Il ragù mi piace tantissimo.
Il ragù è uno di quei piatti che fa subito comfort food.
Come il primo camembert di stagione, mi piace salutare l’autunno anche con un piatto di gnocchi con il ragù. Quel ragù dove poi fai scarpetta con il pane.
Accompagnato da un buon bicchiere di rosso corposo. Ed è subito domenica pomeriggio, ottobre, luce calda, una musica nostalgica ma melodiosa dallo stereo: potrebbe essere John Legend, con “Stay with you”, per esempio.

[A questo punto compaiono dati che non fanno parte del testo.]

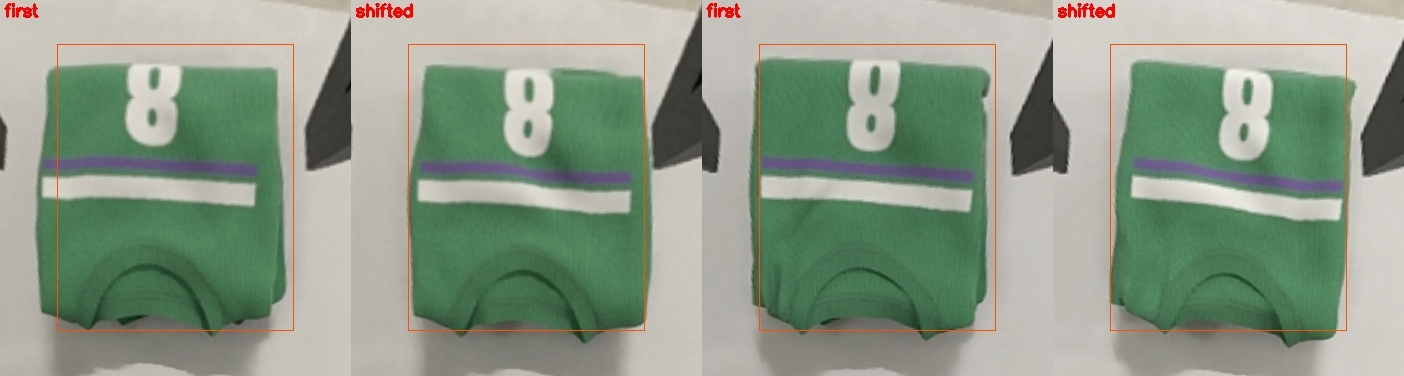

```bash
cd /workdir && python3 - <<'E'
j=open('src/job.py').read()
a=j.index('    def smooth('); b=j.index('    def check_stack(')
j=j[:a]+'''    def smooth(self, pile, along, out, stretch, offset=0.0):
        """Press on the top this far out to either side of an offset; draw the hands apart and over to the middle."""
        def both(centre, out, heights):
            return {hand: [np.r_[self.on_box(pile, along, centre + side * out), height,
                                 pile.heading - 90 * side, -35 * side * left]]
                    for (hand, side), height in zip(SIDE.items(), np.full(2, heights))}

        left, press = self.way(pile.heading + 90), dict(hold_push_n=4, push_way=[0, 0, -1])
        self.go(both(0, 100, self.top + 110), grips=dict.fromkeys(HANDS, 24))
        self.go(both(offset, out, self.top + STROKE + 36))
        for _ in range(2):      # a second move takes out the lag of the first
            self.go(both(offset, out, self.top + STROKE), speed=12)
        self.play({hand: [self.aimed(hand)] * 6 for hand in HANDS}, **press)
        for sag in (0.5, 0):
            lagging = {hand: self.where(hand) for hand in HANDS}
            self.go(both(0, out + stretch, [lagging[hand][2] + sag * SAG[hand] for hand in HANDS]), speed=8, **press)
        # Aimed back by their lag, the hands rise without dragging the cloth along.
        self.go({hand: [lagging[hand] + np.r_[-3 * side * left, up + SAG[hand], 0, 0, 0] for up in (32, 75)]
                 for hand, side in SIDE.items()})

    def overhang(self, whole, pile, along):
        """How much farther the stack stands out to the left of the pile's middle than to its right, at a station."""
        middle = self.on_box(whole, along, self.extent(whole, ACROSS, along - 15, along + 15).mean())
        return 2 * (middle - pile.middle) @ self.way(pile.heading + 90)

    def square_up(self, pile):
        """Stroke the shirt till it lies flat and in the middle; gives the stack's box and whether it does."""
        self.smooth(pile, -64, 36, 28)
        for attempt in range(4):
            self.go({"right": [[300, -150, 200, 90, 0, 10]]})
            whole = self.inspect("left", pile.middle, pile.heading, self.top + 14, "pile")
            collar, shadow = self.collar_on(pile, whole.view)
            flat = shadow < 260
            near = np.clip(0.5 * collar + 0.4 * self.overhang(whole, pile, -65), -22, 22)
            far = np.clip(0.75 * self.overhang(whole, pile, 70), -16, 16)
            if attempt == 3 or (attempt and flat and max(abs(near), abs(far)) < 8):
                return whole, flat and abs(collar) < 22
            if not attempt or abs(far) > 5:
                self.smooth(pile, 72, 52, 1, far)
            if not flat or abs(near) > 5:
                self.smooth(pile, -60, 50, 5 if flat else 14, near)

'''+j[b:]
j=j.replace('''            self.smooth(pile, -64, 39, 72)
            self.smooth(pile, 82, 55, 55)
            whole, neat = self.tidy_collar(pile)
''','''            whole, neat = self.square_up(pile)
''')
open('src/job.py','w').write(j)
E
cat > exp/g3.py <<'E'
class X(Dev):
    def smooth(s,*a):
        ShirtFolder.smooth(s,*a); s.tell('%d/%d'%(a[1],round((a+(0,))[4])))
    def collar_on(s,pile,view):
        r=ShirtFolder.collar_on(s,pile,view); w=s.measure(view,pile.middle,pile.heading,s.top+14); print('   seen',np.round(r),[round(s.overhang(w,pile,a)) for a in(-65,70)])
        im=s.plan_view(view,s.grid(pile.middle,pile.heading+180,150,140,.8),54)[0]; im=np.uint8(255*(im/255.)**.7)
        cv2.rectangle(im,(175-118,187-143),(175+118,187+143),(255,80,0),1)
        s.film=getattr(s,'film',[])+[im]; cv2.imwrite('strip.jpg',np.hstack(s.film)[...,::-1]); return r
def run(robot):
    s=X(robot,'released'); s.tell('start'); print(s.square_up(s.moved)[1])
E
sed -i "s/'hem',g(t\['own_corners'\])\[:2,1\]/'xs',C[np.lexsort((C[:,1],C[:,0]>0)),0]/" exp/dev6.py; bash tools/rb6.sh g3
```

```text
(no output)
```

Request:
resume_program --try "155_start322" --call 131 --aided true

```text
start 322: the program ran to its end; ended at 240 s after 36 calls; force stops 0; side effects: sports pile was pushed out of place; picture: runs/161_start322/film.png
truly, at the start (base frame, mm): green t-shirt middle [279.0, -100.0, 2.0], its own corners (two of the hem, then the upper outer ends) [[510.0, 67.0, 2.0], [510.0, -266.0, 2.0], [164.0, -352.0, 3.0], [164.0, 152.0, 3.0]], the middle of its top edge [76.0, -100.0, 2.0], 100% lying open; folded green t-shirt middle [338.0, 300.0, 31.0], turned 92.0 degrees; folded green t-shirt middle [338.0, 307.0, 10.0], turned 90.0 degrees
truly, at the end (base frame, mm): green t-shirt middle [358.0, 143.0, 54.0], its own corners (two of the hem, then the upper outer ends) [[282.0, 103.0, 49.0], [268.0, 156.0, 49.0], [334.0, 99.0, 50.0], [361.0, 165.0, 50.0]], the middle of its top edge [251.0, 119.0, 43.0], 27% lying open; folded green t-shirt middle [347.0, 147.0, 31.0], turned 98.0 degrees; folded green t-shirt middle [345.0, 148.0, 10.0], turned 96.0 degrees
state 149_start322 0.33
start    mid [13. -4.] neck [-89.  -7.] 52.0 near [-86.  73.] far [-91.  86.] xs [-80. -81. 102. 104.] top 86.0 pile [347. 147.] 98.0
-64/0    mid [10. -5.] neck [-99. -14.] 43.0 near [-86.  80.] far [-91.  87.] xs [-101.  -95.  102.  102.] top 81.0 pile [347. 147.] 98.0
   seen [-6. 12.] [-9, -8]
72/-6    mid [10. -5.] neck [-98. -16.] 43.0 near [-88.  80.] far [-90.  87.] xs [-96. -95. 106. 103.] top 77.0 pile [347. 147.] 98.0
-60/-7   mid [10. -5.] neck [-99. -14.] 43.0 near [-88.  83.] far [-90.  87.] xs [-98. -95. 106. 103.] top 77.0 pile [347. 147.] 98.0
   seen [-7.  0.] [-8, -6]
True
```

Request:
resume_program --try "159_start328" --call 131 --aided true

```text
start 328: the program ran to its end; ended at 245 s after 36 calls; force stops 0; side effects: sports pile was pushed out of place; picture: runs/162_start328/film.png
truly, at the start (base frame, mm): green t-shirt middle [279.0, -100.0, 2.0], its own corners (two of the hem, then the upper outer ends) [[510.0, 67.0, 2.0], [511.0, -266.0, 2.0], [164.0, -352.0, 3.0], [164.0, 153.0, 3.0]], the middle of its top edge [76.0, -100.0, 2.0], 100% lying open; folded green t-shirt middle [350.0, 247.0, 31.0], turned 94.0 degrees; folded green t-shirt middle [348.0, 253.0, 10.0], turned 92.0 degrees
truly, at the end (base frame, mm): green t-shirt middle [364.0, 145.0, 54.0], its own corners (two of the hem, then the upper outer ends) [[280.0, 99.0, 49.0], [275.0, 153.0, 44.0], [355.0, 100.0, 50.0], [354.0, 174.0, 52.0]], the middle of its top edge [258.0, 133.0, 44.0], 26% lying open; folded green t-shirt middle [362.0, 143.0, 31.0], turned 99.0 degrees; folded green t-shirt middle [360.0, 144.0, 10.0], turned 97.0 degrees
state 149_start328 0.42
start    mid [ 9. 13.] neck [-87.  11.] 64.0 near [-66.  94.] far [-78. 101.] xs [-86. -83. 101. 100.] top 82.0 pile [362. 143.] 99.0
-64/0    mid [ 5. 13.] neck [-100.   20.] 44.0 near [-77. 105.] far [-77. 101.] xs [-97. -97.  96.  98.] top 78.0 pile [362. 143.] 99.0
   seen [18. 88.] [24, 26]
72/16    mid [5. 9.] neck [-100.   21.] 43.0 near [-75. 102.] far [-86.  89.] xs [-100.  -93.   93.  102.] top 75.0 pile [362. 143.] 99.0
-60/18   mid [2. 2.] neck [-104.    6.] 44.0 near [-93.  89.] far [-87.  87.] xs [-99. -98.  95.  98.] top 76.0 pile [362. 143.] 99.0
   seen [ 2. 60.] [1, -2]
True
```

Foglie gialle e rosse, cinema alla sera, plaid sul divano, film romantici, visti e seguiti solo per 15 minuti, che poi ci si assopisce stretti stretti, in un sonno pieno di sogni.
I gnocchi al ragù mi ricordano la mia nonna Vanda: è mancata anni fa, ma è bello poterla ritrovare nel quotidiano, nelle sue ricette, in piccoli gesti che mi riportano da lei, con lei, nella sua cucina.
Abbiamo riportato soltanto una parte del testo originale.